Image credit: Reuters

Most significantly, the competition should be greater. Leicester claimed the title with 81 points, the second-lowest winning tally in the 21st century. They were convincing champions, 10 points clear of anyone else, but it was the first time in the era of three points for a win that none of United, Liverpool or Arsenal reached 72 points. Neither, for that matter, did City or Chelsea.
With their respective failings, the superpowers created a void at the top of the table. The temptation is to say Leicester stepped into it. It may be more accurate to say Vardy sprinted into it, following by the dogged Shinji Okazaki, the darting Mahrez and the indefatigable Kante.
Now the empires should strike back, and not merely because both Manchester clubs have spent in excess of £100 million. Indeed, United spent a world record sum on Pogba alone. Mourinho’s first Chelsea team won the Premier League with 95 points. Guardiola’s Bayern Munich retained the Bundesliga last season with 88, meaning they dropped just 14. Conte’s last Juventus side claimed 102 in Serie A.

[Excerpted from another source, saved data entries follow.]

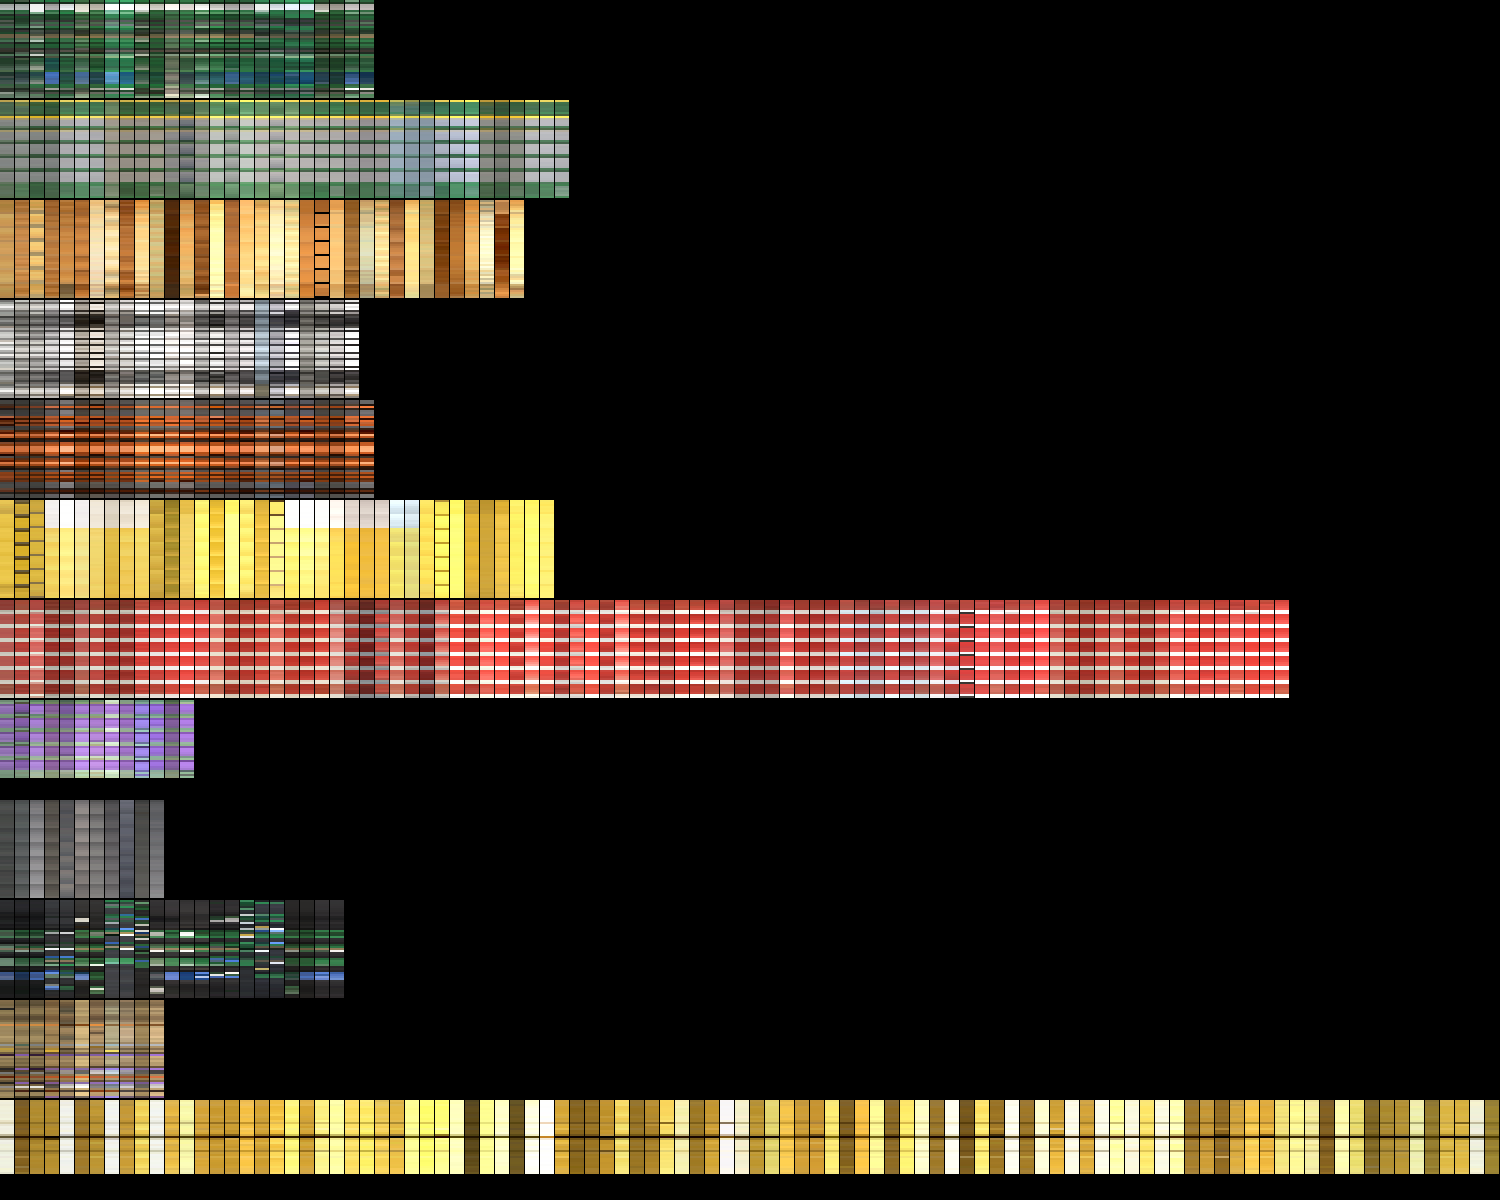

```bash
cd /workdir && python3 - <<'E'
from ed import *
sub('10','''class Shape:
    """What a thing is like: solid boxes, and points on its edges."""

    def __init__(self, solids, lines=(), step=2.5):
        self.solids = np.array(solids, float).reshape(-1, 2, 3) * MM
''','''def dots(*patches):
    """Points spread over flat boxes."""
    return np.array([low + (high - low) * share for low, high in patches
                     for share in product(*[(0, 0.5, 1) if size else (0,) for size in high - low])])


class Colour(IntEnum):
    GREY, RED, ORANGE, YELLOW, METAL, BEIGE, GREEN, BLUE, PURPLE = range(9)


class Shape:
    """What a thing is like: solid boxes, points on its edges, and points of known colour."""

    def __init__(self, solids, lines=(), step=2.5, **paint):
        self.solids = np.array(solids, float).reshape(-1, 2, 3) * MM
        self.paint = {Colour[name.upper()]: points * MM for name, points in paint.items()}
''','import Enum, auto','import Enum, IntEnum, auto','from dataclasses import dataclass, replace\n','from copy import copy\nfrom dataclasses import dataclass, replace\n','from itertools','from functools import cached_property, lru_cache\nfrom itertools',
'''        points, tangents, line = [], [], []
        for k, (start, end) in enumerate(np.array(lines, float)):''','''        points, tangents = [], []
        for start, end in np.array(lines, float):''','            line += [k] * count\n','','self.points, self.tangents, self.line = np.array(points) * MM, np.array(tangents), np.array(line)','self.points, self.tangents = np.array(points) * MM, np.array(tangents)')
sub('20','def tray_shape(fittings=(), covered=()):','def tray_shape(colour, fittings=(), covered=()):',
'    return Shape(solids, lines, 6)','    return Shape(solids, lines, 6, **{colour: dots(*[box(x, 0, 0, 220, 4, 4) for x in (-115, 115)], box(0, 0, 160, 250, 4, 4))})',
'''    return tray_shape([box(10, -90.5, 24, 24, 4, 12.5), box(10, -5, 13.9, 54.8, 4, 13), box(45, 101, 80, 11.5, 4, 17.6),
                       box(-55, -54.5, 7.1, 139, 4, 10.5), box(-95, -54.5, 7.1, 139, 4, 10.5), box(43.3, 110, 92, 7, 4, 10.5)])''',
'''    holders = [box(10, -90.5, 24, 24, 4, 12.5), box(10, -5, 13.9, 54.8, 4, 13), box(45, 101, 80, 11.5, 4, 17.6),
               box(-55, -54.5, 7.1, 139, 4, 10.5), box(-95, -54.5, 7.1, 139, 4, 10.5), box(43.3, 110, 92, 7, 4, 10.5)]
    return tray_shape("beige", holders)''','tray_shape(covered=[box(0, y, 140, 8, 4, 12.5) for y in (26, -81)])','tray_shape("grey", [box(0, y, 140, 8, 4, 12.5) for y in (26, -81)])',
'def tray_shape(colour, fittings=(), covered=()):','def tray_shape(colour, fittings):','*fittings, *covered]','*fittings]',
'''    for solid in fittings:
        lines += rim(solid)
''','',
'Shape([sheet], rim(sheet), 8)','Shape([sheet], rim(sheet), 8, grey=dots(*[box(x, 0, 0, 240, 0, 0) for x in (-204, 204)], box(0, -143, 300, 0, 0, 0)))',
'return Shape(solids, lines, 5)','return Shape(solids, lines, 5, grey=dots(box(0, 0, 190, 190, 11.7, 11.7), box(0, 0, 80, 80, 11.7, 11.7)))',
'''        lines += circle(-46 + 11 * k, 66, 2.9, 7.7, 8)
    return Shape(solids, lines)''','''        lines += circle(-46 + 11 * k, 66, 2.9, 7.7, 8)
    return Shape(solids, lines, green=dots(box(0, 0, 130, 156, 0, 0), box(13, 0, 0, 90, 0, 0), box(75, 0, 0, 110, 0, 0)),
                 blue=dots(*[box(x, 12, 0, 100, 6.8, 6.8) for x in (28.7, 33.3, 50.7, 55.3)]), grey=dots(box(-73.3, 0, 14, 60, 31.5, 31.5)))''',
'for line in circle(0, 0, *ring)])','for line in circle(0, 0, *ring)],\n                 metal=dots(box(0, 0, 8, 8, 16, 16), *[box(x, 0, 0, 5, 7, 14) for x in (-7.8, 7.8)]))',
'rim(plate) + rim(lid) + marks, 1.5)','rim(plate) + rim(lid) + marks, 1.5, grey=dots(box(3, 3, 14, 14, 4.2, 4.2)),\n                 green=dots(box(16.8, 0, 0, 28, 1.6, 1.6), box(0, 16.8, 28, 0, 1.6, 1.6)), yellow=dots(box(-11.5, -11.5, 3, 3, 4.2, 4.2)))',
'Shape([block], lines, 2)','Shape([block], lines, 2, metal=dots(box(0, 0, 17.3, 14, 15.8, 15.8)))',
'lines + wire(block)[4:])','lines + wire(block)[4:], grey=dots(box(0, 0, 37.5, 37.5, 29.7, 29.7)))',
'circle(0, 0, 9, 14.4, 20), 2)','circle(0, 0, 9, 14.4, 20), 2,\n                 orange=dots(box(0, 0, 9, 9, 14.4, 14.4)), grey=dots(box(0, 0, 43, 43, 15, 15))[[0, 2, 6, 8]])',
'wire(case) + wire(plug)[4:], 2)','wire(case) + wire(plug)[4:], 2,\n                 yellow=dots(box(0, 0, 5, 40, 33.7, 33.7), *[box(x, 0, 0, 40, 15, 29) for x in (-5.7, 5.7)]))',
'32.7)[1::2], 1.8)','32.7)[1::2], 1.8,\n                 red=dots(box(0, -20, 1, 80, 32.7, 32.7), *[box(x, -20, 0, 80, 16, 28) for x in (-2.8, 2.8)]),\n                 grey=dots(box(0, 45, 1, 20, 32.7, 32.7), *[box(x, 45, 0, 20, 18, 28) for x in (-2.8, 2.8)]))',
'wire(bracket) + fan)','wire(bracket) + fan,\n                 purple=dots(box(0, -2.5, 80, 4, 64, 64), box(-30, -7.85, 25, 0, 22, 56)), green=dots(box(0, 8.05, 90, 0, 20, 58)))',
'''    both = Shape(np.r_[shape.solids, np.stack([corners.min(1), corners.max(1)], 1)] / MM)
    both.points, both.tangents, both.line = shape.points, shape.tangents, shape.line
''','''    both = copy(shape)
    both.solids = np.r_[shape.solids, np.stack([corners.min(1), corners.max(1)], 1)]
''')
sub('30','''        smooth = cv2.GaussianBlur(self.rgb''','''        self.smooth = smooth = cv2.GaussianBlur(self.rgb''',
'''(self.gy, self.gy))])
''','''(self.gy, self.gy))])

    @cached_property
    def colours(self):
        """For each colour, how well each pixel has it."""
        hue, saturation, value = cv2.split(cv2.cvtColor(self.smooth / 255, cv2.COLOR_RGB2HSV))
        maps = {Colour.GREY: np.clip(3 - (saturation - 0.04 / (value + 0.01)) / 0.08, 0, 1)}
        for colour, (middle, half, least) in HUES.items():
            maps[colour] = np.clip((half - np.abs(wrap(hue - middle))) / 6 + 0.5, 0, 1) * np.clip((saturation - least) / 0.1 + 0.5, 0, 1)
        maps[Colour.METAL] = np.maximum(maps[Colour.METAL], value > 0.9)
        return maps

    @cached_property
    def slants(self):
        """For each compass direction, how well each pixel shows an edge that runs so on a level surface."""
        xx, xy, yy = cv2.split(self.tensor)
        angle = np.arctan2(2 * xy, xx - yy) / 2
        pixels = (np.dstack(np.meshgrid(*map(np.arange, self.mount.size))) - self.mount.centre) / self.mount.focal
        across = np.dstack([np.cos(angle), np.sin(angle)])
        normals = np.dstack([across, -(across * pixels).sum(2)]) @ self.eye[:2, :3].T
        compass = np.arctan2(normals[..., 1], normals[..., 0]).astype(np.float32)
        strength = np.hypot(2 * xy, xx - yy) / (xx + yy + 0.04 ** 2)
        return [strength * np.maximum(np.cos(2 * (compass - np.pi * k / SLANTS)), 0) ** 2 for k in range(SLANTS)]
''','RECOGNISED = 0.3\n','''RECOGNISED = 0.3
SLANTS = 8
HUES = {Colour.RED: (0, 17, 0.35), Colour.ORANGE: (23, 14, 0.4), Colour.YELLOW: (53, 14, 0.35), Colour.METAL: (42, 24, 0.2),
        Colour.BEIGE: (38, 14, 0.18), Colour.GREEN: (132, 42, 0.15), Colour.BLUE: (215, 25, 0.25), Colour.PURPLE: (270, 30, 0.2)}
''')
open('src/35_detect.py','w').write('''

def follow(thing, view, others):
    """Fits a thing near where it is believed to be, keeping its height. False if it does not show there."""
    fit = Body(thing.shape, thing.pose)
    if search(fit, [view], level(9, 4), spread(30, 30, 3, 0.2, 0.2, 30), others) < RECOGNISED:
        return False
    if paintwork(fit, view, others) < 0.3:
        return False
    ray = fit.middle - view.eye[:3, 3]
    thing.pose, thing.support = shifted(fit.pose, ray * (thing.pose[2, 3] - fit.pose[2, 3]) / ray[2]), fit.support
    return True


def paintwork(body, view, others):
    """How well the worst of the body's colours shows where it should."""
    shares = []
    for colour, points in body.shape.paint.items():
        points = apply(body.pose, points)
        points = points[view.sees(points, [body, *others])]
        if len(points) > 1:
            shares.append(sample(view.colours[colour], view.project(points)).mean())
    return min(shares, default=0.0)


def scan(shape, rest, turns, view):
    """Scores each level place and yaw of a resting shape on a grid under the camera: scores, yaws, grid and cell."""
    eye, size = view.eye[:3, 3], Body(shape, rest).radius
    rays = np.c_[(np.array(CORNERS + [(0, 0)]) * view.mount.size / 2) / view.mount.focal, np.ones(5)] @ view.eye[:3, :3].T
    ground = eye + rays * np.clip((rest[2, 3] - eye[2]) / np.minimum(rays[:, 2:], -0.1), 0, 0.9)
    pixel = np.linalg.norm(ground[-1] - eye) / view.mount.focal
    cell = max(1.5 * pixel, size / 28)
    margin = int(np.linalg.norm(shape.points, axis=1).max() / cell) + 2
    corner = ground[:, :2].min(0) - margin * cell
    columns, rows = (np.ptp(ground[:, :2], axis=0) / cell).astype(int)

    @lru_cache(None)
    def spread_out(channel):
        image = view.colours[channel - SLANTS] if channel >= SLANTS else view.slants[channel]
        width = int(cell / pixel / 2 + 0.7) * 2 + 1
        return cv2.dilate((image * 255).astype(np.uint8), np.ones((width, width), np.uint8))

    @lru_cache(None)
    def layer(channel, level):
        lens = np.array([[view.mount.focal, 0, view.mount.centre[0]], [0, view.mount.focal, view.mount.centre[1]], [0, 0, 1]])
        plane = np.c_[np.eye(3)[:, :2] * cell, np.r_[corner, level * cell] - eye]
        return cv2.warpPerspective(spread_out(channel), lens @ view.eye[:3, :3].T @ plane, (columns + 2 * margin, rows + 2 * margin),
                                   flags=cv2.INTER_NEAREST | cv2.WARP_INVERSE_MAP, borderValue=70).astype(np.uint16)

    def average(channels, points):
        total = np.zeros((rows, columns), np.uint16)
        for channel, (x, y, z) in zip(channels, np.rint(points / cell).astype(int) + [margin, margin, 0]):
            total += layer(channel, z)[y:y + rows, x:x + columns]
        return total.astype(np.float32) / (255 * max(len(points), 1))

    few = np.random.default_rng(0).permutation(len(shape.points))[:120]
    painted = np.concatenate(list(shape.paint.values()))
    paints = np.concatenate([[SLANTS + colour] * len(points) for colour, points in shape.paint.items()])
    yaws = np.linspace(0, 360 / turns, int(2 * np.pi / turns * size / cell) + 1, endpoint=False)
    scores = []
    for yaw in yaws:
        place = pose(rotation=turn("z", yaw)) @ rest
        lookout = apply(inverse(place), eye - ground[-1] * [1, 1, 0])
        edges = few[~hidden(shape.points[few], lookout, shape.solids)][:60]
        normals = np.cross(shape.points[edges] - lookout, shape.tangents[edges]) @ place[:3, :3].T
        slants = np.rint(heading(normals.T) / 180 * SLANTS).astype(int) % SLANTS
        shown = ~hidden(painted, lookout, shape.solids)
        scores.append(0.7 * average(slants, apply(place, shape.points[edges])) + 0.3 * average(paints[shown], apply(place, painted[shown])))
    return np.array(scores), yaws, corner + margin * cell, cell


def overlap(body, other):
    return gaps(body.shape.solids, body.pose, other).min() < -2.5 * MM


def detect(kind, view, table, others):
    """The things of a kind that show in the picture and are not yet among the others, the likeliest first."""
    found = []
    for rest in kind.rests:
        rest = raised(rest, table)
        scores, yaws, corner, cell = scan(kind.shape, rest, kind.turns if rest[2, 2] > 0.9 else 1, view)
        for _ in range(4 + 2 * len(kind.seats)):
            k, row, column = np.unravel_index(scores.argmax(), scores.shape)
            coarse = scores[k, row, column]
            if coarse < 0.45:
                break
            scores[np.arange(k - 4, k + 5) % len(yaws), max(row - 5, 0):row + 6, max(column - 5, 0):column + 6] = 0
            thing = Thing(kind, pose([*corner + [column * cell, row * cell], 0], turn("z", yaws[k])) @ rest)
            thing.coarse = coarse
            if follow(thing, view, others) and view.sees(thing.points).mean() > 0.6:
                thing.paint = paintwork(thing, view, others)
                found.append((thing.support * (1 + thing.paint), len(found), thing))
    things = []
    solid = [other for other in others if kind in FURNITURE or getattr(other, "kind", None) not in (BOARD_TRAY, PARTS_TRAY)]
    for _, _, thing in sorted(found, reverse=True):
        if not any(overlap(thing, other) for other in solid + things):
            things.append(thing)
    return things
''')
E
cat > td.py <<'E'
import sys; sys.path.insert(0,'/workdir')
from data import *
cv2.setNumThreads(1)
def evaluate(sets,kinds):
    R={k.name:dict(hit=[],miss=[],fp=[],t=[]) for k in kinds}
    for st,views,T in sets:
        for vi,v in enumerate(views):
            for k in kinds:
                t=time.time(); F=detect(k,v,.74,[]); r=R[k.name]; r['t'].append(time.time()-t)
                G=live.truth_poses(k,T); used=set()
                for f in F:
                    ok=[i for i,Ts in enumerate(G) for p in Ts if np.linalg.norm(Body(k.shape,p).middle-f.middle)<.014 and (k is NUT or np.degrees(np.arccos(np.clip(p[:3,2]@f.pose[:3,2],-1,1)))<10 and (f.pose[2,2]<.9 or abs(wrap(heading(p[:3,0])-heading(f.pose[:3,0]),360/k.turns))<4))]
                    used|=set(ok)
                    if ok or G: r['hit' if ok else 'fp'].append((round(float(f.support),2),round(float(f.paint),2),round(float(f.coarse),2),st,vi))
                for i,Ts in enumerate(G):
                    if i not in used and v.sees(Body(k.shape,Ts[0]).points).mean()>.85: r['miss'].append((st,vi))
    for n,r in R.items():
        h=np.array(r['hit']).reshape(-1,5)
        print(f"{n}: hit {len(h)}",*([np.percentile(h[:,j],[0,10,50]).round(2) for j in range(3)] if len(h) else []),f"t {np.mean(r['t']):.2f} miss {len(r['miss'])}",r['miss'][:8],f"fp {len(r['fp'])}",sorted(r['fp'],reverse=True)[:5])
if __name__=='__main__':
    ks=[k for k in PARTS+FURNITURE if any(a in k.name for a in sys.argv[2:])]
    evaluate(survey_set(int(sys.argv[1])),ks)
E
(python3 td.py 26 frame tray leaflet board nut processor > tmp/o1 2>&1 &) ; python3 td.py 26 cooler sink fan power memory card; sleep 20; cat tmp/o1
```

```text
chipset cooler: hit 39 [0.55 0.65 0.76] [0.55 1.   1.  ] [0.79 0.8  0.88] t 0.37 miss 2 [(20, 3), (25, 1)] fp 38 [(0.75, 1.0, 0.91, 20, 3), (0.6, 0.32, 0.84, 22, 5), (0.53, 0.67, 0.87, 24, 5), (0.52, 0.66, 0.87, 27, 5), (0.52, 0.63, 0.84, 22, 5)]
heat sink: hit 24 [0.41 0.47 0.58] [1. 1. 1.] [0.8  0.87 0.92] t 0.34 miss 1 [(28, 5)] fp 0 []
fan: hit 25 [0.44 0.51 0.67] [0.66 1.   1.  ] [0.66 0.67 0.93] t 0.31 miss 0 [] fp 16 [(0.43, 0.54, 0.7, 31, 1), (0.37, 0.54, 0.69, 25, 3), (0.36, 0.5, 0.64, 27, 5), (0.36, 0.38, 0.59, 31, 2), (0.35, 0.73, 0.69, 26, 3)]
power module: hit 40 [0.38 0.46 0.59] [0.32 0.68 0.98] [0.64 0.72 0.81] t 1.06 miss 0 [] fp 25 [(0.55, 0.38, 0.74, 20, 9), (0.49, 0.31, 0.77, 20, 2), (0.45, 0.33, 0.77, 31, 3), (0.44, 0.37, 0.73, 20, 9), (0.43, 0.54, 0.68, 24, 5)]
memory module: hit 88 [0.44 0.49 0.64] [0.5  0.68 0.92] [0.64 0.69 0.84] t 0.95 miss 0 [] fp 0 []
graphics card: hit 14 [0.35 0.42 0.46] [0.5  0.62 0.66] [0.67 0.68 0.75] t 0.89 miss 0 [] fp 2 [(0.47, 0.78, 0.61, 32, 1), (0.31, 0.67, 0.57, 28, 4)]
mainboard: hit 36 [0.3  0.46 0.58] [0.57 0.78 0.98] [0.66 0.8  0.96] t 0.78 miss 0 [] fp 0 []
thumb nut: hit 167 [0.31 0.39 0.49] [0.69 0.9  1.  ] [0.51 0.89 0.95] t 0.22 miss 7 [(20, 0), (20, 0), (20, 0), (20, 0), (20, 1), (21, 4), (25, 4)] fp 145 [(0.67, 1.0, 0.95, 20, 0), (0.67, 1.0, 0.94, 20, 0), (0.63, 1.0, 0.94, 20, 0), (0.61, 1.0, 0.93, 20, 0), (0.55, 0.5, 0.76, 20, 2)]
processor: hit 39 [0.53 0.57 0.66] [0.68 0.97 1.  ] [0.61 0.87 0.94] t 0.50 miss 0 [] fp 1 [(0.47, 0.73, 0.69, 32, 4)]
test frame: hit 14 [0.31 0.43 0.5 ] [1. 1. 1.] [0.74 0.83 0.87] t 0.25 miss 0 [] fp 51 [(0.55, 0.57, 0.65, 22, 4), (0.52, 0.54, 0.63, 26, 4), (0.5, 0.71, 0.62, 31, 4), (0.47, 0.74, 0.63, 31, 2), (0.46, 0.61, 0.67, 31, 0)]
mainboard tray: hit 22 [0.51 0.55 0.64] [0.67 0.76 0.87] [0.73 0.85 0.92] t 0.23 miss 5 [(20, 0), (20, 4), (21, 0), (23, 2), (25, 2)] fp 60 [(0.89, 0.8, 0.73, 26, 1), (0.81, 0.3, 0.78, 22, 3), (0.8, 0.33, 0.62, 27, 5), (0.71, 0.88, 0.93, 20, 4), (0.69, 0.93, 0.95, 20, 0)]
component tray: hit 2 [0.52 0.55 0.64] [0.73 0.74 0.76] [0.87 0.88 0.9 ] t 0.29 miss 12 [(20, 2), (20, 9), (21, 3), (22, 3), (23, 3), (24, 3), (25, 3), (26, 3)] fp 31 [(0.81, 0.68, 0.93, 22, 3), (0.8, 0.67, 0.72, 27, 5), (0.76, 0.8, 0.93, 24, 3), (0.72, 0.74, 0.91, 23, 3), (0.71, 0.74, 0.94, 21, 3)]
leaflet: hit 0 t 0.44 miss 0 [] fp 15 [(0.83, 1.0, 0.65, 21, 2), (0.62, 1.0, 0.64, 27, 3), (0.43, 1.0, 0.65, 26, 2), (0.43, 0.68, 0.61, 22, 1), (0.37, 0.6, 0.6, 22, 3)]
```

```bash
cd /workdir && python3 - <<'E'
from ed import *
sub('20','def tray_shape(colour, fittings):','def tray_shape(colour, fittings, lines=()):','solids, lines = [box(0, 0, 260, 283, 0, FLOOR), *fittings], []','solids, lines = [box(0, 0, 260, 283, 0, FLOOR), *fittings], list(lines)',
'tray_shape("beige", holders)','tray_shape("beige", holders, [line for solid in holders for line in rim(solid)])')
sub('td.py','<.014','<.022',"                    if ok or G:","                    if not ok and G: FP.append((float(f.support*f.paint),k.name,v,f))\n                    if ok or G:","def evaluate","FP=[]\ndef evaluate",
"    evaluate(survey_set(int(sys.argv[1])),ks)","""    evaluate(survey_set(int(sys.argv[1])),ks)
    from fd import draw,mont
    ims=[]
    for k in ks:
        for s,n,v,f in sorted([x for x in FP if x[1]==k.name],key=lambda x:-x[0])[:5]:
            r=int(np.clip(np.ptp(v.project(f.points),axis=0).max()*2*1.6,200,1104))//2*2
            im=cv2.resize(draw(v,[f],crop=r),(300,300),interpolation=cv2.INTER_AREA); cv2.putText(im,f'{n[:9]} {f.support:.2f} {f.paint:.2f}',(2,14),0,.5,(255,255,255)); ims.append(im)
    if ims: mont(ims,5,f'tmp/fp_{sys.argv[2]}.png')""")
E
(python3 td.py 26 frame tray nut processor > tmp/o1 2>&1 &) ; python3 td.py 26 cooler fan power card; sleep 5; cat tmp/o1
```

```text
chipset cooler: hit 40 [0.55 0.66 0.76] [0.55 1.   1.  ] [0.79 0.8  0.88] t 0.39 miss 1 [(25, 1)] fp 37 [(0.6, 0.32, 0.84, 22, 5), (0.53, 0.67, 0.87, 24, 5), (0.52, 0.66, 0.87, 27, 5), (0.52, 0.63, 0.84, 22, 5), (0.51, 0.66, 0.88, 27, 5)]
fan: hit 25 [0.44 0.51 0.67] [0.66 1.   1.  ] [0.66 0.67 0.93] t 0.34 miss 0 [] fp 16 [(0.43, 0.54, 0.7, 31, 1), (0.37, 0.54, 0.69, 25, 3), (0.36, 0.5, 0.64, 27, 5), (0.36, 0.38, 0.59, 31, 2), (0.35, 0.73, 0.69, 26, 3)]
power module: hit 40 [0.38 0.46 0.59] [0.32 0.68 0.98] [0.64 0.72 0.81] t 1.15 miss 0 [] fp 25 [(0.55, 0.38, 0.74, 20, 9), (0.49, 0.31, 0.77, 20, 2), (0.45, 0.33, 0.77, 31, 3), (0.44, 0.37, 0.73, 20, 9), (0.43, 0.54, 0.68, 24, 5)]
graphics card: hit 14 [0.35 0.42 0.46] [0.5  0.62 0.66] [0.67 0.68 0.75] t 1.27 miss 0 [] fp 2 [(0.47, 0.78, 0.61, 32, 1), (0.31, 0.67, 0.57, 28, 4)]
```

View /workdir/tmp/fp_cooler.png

They are the three perfectionists. Even if Leicester repeat last season’s haul of 81 – an astonishing 40-point improvement in the space of 12 months – they could be distanced. After the triumph of the underdogs, this season is set up for the return of the top dogs. After what became, in ludicrously wonderful fashion, one of the least competitive Premier League campaigns, this may be the most fiercely contested.